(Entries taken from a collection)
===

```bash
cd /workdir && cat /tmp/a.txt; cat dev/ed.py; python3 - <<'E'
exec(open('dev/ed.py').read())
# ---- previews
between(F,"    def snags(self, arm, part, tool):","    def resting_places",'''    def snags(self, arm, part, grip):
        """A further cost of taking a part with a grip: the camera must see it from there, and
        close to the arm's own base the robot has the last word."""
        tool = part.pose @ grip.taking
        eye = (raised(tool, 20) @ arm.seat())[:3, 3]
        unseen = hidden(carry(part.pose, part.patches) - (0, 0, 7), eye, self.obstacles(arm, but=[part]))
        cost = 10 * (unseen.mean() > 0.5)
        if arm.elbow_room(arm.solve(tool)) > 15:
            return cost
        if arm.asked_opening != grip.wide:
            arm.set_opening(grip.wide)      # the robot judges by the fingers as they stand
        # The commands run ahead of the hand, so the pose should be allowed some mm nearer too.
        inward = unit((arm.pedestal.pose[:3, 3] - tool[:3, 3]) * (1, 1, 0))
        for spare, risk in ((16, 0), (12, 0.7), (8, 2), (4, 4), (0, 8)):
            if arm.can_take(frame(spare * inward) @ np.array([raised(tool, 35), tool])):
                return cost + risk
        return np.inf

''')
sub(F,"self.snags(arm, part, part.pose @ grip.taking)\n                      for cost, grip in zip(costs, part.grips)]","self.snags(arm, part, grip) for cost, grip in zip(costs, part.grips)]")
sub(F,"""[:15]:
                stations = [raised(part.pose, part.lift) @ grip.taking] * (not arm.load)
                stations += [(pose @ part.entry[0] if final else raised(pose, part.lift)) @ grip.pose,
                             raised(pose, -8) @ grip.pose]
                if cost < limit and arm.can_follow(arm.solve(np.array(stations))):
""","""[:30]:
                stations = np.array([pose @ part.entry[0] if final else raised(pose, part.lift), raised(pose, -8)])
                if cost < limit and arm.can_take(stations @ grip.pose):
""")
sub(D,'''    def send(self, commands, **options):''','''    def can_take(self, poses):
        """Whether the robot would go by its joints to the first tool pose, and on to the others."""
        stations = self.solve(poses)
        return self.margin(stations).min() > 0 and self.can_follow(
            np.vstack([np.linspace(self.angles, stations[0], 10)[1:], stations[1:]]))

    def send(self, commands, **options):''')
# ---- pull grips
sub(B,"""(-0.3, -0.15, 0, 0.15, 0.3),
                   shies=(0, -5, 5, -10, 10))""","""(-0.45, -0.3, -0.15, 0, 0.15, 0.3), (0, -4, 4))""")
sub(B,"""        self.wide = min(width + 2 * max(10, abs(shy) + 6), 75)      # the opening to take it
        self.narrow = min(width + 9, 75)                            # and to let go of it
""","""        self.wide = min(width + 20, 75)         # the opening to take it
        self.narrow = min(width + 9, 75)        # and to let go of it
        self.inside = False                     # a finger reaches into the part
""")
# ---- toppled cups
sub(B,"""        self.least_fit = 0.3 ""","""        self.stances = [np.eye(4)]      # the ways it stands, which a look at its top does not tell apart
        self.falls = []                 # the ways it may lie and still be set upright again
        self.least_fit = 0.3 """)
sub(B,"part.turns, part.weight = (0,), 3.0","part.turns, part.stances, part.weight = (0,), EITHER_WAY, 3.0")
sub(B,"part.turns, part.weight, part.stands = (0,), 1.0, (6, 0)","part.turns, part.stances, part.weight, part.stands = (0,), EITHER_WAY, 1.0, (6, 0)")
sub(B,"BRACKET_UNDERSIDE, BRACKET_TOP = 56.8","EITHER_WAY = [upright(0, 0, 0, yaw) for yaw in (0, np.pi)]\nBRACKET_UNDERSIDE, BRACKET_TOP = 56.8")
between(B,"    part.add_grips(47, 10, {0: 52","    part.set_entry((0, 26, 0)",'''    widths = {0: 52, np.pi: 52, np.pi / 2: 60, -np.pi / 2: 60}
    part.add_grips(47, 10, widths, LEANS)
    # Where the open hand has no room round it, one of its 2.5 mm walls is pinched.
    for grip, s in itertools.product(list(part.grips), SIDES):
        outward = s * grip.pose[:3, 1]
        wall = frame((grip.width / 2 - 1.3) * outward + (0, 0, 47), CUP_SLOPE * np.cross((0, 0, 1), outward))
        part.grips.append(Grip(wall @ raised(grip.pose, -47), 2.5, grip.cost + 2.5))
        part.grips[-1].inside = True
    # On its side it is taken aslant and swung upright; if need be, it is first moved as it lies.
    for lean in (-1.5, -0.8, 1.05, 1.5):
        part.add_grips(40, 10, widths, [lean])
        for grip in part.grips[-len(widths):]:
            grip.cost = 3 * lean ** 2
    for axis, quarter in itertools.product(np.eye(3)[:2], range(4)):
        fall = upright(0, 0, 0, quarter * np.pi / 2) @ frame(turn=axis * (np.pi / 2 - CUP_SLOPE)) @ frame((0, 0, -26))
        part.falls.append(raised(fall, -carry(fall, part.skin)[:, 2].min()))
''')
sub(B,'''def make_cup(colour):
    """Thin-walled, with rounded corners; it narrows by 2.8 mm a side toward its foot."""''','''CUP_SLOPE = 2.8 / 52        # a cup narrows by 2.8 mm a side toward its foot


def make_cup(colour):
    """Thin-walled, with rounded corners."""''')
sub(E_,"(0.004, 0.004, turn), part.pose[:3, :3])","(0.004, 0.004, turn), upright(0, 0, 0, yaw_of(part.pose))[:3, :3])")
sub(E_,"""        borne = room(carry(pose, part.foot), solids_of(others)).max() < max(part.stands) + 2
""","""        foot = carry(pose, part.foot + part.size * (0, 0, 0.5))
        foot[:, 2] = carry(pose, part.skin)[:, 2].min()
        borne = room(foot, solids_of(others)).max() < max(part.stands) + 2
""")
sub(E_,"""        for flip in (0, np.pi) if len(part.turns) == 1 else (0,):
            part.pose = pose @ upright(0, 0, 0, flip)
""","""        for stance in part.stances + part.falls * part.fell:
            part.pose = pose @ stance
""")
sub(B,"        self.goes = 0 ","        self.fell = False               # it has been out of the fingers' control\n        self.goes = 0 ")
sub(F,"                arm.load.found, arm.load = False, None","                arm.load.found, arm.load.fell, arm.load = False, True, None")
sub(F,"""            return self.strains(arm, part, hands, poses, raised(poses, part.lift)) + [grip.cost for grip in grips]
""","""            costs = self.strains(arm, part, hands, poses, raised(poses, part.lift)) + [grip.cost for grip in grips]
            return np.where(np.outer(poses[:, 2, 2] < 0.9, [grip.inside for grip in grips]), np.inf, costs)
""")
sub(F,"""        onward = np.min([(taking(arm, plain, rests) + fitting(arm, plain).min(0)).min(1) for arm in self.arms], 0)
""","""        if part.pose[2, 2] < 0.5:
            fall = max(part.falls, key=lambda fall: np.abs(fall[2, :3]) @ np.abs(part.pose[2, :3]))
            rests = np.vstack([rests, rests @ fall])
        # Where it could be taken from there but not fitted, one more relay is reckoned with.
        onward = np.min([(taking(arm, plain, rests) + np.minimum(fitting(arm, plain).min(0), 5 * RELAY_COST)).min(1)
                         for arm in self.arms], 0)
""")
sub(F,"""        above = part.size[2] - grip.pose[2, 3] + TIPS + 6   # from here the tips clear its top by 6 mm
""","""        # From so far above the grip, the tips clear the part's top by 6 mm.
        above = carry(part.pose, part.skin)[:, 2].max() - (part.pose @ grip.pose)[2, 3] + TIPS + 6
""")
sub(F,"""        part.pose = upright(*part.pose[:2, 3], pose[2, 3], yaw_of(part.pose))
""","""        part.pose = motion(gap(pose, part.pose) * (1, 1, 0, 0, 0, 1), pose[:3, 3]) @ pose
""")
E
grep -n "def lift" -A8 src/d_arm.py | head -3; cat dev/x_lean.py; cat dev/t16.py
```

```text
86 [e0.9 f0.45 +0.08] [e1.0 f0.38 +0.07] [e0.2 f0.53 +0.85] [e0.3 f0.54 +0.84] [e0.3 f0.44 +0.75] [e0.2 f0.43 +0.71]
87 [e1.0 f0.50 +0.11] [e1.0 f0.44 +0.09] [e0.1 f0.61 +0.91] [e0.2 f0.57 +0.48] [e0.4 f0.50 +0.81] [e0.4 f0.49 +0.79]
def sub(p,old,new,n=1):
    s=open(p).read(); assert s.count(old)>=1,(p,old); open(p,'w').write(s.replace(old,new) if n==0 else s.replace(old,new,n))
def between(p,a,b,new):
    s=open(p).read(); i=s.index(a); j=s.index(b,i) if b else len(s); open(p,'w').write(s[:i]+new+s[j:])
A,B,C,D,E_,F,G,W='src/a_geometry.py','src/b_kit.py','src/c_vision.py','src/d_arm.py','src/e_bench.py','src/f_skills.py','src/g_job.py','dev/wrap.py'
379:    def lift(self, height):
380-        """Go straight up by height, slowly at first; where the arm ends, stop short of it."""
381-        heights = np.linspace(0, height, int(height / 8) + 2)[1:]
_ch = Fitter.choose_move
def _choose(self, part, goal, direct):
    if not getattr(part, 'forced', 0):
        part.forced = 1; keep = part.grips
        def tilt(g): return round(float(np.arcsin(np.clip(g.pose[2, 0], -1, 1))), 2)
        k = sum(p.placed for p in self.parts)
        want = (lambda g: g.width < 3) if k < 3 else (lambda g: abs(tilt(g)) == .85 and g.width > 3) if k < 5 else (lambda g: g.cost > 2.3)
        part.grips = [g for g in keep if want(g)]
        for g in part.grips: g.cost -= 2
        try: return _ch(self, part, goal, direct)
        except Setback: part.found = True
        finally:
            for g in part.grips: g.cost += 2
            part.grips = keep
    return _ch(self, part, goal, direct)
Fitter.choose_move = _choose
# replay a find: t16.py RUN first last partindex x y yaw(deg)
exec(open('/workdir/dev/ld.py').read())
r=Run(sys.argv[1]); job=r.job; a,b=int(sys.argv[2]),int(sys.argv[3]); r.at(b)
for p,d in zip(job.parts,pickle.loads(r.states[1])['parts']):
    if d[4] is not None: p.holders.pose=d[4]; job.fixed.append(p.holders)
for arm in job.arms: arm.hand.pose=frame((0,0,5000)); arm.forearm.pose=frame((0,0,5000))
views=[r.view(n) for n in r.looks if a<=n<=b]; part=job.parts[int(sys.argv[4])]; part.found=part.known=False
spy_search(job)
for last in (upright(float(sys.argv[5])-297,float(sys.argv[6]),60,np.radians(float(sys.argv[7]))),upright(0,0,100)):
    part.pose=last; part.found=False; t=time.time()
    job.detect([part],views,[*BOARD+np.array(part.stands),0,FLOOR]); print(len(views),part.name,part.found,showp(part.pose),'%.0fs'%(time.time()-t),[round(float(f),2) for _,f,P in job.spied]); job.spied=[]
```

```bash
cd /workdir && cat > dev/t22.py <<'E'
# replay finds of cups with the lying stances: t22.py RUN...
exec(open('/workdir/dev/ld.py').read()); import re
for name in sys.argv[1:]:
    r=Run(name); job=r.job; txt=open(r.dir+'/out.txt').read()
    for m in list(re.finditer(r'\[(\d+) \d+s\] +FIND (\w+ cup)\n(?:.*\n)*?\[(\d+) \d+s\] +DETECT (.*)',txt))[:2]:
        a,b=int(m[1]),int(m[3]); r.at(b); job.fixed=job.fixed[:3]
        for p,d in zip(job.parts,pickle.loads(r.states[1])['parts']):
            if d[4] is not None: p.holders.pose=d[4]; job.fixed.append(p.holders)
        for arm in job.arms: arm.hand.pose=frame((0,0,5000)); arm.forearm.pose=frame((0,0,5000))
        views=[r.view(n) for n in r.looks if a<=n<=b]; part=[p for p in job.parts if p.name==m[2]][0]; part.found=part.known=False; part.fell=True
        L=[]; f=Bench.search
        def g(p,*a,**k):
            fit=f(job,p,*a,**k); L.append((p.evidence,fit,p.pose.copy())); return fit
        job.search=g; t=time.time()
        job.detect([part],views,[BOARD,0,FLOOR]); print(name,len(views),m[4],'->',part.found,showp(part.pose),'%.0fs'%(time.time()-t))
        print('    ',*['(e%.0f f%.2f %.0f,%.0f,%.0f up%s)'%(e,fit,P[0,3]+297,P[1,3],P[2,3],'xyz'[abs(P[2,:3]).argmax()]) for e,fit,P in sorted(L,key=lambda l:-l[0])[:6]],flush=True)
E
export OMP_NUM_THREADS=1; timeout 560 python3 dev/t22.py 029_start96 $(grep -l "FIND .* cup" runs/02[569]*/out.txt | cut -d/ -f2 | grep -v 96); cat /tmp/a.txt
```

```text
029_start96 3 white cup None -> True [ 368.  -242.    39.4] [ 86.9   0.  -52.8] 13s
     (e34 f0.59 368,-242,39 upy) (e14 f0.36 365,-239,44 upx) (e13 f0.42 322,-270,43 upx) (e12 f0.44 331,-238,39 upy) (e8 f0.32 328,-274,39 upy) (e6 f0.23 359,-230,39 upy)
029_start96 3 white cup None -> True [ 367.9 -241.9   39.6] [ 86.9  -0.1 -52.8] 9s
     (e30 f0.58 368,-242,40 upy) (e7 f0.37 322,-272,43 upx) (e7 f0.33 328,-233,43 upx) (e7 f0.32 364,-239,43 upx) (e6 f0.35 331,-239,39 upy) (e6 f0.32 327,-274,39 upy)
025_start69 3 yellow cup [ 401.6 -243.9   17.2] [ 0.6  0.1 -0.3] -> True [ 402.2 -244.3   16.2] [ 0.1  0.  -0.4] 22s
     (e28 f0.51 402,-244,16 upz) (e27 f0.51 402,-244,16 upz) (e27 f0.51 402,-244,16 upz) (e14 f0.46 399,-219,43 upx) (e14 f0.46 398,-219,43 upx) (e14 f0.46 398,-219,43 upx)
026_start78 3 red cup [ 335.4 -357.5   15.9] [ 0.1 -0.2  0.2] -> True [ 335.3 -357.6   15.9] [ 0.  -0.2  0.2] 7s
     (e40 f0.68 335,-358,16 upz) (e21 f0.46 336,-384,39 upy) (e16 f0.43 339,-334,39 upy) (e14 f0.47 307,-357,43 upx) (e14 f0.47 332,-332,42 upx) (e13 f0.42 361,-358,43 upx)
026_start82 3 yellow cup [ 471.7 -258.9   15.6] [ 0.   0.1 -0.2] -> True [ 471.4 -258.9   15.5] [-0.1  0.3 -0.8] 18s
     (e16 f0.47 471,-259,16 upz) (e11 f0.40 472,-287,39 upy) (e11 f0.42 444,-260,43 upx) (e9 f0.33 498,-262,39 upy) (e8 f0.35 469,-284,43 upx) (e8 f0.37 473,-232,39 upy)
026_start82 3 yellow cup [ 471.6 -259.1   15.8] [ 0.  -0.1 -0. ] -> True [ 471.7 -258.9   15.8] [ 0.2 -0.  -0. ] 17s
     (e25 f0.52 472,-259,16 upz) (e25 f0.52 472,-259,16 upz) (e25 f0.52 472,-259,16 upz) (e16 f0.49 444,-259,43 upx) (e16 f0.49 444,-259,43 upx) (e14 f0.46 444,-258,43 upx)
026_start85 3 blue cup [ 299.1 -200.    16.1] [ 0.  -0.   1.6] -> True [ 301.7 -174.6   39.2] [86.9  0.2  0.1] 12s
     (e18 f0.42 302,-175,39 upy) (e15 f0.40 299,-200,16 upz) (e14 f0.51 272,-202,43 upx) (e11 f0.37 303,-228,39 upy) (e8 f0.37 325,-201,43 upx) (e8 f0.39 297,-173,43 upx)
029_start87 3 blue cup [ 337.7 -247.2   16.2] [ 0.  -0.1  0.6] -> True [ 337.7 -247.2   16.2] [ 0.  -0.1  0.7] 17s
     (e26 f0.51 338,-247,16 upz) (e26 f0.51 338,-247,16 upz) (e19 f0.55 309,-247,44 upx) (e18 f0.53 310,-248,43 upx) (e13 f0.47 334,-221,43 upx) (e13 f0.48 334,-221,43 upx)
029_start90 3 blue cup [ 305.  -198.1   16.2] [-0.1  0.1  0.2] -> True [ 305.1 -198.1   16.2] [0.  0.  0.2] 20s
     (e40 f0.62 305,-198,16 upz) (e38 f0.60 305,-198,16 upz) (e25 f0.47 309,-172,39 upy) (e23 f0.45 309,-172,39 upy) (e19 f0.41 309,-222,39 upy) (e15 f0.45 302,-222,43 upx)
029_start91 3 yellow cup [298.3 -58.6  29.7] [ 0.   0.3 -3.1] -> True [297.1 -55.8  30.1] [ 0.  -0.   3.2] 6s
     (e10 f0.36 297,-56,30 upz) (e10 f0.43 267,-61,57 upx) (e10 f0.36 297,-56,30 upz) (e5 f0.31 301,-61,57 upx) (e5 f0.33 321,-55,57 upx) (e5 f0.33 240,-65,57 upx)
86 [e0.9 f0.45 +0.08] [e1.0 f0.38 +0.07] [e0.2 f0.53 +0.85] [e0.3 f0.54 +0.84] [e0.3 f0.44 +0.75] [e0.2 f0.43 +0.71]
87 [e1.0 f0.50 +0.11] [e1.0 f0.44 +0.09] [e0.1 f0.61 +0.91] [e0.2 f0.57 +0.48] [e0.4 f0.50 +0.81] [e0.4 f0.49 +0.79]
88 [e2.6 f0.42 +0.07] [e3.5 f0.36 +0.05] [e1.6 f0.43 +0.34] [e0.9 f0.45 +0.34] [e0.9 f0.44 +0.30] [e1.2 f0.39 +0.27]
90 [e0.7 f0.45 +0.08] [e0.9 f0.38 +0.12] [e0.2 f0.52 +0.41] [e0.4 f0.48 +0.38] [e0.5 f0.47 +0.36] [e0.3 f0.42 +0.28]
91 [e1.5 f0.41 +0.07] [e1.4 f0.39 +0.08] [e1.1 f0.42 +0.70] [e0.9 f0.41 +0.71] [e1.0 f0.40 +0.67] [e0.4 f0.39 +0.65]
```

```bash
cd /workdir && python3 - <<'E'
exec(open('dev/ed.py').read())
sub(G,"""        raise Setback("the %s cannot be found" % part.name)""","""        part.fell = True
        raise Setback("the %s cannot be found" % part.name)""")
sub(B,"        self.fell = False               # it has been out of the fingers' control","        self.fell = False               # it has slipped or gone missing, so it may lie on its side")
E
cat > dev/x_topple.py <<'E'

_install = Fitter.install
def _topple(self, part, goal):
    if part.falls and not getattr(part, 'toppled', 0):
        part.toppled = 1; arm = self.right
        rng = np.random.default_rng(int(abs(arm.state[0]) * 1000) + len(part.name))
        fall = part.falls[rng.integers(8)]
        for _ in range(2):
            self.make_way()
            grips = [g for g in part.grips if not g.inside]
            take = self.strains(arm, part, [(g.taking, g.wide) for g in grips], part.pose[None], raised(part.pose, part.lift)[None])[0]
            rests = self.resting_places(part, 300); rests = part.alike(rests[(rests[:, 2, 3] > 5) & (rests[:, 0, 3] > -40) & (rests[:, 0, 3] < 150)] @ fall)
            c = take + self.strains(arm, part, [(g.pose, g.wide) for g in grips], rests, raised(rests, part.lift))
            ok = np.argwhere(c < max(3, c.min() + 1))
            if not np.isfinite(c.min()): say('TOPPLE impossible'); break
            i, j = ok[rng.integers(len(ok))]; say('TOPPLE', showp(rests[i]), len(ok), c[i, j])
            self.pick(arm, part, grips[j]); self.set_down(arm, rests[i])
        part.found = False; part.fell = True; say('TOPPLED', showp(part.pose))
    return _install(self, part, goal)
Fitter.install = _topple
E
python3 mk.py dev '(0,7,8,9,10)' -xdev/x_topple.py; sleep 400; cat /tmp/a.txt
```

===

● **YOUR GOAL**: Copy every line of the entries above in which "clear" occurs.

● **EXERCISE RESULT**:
sub(F,"""        above = part.size[2] - grip.pose[2, 3] + TIPS + 6   # from here the tips clear its top by 6 mm
""","""        # From so far above the grip, the tips clear the part's top by 6 mm.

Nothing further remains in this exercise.